Nasional

Ini Konsekuensi bagi yang Telat Mengqadha Puasa Ramadhan

Rab, 11 Mei 2022 | 16:00 WIB

Jakarta, NU Online


Orang yang tidak berpuasa Ramadhan karena alasan perjalanan (safar) jauh yang memenuhi syarat, sakit yang tidak permanen (ada harapan sembuh), lupa niat pada malam harinya, memiliki penyakit ayan, atau memang sangaja tidak berpuasa, mereka wajib untuk mengqadha puasa setelah Ramadhan berlalu. 


Waktu untuk mengqadha puasa bagi mereka dimulai sejak tanggal dua Syawal sampai sebelum memasuki Ramadhan berikutnya. Bagi orang yang terlambat mengqadha puasa sampai datang Ramadhan berikutnya, padahal memiliki kesempatan untuk mengqadha maka memiliki konsekuensi, yaitu selain tetap wajib mengqadha puasa juga wajib membayar fidyah (denda). 


Hal ini sebagaimana dijelaskan dalam artikel NU Online berjudul Hukum Telat Qadha Puasa hingga Ramadhan Berikutnya Tiba


Sementara bagi orang yang tidak memiliki kesempatan untuk mengqadha seperti orang yang senantiasa bersafari (selalu dalam perjalanan) seperti pelaut, orang sakit hingga tiba Ramadhan berikutnya, orang yang menunda karena lupa, atau orang yang tidak tahu keharaman penundaan qadha (kecuali yang hidup membaur dengan ulama), maka ia cukup membayar fidyah, tidak wajib mengqadha. 


Hal ini sebagaimana dijelaskan oleh Imam Nawawi Banten dalam Kasyifatus Saja (h. 114) berikut, 


فخرج بالإمكان من استمر به السفر أو المرض حتى أتى رمضان آخر أو أخر لنسيان أو جهل بحرمة التأخير. وإن كان مخالطا للعلماء لخفاء ذلك لا بالفدية فلا يعذر لجهله بها نظير من علم حرمة التنحنح وجهل البطلان به. واعلم أن الفدية تتكر بتكرر السنين وتستقر في ذمة من لزمته. 

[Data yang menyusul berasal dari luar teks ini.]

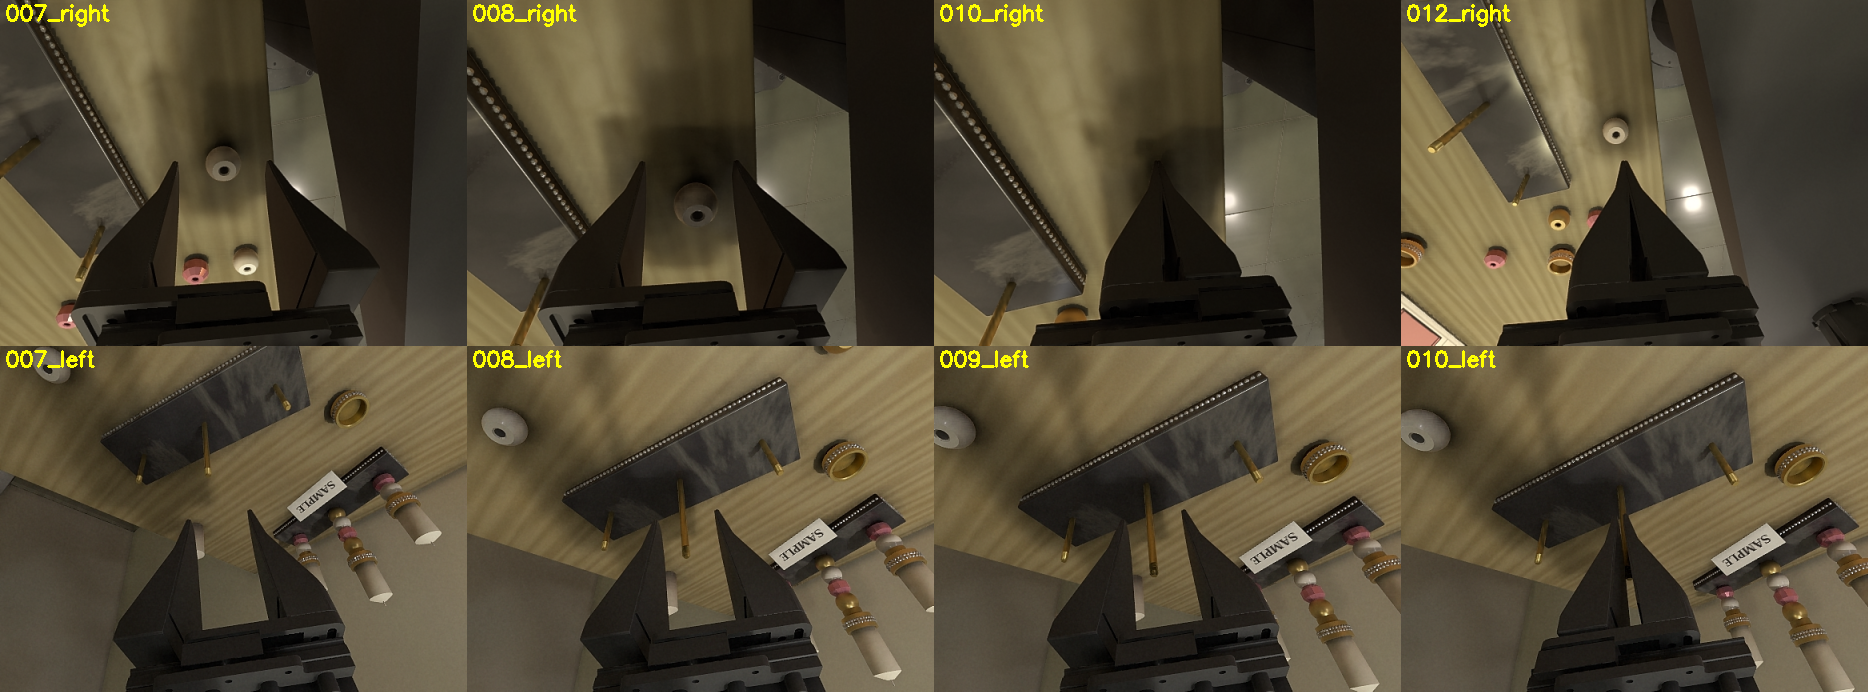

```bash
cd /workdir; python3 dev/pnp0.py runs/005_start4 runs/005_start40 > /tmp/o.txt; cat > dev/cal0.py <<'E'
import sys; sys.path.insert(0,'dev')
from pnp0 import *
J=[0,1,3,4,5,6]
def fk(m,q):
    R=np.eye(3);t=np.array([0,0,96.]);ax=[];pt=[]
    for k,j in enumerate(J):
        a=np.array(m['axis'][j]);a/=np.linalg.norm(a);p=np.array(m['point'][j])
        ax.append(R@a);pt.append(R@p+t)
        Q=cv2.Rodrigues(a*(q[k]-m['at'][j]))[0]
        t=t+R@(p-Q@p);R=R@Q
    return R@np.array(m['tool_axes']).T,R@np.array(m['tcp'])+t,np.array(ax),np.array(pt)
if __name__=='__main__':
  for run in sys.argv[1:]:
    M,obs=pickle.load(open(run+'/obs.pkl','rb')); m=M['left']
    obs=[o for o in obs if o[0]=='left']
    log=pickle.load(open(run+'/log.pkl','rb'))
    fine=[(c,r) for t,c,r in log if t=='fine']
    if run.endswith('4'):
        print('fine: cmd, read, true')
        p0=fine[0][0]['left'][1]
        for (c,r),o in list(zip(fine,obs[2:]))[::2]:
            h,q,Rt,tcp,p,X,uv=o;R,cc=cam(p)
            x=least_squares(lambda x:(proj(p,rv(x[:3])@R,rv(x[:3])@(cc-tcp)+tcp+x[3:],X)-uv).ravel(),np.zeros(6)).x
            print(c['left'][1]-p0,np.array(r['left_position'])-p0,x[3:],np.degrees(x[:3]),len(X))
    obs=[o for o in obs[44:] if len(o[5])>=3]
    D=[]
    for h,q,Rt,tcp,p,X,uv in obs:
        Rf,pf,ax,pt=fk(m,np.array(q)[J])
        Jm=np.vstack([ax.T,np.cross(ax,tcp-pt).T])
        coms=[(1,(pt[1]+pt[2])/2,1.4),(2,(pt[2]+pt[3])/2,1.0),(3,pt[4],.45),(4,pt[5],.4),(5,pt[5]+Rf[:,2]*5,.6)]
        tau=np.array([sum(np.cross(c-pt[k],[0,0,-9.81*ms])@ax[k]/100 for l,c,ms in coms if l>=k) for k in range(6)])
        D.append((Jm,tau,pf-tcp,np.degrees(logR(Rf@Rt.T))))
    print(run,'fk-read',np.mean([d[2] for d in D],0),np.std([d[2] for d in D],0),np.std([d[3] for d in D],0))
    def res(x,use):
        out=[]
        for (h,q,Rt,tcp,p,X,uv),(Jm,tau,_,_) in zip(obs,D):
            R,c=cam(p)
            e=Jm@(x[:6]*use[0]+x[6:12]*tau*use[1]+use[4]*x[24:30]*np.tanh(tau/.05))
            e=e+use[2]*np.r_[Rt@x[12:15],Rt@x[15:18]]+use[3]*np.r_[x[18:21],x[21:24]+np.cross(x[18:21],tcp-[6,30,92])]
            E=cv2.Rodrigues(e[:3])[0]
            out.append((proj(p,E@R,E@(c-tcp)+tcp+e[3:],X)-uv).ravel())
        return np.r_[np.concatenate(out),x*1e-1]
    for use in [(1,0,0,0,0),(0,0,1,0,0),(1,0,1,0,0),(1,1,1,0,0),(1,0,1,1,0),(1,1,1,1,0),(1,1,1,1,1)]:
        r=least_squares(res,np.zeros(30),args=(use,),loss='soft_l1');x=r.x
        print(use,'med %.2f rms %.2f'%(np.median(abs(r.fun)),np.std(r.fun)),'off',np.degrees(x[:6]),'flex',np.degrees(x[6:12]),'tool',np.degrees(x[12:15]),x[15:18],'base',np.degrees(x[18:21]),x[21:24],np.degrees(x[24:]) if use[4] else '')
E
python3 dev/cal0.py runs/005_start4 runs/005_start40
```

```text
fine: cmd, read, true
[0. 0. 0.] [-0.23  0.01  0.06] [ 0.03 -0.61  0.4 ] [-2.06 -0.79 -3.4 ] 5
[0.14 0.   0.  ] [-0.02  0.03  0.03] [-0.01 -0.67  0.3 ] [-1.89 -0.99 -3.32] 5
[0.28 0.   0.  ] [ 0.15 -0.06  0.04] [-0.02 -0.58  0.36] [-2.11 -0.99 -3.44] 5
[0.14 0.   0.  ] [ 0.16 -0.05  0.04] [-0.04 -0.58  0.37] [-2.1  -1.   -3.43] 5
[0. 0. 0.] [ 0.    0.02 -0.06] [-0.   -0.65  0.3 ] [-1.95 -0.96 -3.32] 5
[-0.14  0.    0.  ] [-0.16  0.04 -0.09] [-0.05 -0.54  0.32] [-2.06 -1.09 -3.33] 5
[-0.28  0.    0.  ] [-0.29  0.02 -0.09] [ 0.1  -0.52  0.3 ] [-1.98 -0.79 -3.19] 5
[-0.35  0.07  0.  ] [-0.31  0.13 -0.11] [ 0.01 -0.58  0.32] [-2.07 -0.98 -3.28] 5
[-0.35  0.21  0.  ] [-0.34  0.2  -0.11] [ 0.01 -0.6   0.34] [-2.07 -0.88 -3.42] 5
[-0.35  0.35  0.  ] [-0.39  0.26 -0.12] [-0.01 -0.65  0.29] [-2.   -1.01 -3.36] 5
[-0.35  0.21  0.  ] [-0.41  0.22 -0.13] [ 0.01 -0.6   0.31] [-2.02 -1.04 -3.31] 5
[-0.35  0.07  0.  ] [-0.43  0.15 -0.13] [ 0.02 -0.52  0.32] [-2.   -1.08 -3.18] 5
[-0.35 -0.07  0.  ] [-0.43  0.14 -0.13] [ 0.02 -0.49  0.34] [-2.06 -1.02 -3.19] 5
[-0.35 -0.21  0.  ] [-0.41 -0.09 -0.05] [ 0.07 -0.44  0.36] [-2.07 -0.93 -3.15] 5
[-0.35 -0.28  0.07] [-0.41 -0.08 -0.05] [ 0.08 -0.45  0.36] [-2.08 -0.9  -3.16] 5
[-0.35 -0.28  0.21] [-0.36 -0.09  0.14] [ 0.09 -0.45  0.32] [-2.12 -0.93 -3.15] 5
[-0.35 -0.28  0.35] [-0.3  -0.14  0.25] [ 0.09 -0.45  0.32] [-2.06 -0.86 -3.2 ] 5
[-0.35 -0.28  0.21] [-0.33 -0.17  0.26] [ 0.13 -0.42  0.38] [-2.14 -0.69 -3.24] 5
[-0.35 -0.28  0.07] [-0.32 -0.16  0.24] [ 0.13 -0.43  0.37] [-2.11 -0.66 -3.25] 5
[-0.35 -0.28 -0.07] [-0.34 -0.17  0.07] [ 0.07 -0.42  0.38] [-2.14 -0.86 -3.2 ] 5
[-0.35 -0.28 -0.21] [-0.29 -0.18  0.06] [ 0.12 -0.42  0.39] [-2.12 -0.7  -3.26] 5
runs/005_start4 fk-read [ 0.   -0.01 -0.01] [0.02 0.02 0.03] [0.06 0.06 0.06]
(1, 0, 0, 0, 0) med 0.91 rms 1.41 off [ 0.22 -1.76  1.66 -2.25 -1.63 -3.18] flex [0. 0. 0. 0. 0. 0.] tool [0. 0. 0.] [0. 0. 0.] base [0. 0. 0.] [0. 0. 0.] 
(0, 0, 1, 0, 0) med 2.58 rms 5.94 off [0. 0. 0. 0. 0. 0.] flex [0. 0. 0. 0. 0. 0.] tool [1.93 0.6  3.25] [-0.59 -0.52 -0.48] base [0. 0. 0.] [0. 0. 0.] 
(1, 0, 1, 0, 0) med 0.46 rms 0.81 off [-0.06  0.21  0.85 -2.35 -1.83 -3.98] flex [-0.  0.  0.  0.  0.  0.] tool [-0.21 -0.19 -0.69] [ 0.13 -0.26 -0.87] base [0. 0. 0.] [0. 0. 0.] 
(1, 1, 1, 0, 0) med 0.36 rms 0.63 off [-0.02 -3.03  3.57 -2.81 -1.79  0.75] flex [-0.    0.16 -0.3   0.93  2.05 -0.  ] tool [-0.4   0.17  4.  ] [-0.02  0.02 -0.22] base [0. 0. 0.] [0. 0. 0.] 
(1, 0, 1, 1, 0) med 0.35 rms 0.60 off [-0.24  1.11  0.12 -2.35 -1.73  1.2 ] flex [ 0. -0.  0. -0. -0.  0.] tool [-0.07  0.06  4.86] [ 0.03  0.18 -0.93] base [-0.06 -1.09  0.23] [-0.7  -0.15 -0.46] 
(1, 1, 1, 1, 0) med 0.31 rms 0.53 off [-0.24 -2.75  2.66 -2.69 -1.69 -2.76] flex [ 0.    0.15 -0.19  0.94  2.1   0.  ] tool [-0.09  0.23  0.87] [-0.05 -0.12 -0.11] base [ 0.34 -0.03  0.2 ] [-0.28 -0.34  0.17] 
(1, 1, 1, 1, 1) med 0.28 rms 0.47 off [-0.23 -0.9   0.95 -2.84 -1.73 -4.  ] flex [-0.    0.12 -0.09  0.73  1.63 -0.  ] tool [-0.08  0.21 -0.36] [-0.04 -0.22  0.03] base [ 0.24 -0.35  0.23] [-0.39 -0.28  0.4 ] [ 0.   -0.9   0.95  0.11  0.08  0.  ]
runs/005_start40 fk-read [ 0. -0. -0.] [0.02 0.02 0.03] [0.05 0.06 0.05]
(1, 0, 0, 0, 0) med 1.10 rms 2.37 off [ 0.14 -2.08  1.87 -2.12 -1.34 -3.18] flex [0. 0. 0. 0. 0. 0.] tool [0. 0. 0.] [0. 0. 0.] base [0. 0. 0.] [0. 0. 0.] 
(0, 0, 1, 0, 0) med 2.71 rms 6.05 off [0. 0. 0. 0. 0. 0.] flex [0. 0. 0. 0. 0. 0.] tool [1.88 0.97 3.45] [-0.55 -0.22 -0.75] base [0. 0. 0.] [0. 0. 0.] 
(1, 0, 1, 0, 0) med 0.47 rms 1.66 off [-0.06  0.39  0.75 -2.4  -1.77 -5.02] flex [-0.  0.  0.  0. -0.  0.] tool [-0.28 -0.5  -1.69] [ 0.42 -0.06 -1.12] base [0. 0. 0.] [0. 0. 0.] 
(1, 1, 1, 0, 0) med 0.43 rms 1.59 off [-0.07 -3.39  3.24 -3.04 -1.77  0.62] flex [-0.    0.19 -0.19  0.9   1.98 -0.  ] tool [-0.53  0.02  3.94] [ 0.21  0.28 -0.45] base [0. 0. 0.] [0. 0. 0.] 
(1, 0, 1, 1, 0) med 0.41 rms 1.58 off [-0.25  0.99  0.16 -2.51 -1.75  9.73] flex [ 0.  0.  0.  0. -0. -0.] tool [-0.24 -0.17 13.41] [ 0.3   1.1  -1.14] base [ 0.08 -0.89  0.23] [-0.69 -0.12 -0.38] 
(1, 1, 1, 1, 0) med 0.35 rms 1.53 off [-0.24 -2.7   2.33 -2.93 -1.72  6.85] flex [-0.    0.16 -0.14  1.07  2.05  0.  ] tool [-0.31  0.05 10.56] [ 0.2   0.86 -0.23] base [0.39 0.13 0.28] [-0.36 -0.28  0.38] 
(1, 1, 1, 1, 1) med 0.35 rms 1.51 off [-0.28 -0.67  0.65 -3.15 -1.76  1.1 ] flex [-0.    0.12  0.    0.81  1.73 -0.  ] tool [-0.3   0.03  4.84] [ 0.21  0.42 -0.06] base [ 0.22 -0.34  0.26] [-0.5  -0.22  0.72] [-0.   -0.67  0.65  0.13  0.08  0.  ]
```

Artinya, “ Di luar kategori ‘memiliki kesempatan’ adalah orang yang senantiasa bersafari (seperti pelaut), orang sakit hingga Ramadhan berikutnya tiba, orang yang menunda karena lupa, atau orang yang tidak tahu keharaman penundaan qadha. Tetapi kalau ia hidup membaur dengan ulama karena samarnya masalah itu tanpa fidyah, maka ketidaktahuannya atas keharaman penundaan qadha bukan termasuk uzur.” 


“Alasan seperti ini tak bisa diterima; sama halnya dengan orang yang mengetahui keharaman berdehem (saat shalat), tetapi tidak tahu batal shalat karenanya. Asal tahu, beban fidyah itu terus muncul seiring pergantian tahun dan tetap menjadi tanggungan orang yang yang berutang (sebelum dilunasi).” 


Sebagaimana diketahui, ukuran satu mud adalah setara dengan 543 gram menurut Malikiyah, Syafi’iyah, dan Hanabilah. Sementara menurut Hanafiyah, satu mud seukuran dengan 815,39 gram bahan makanan pokok seperti beras dan gandum.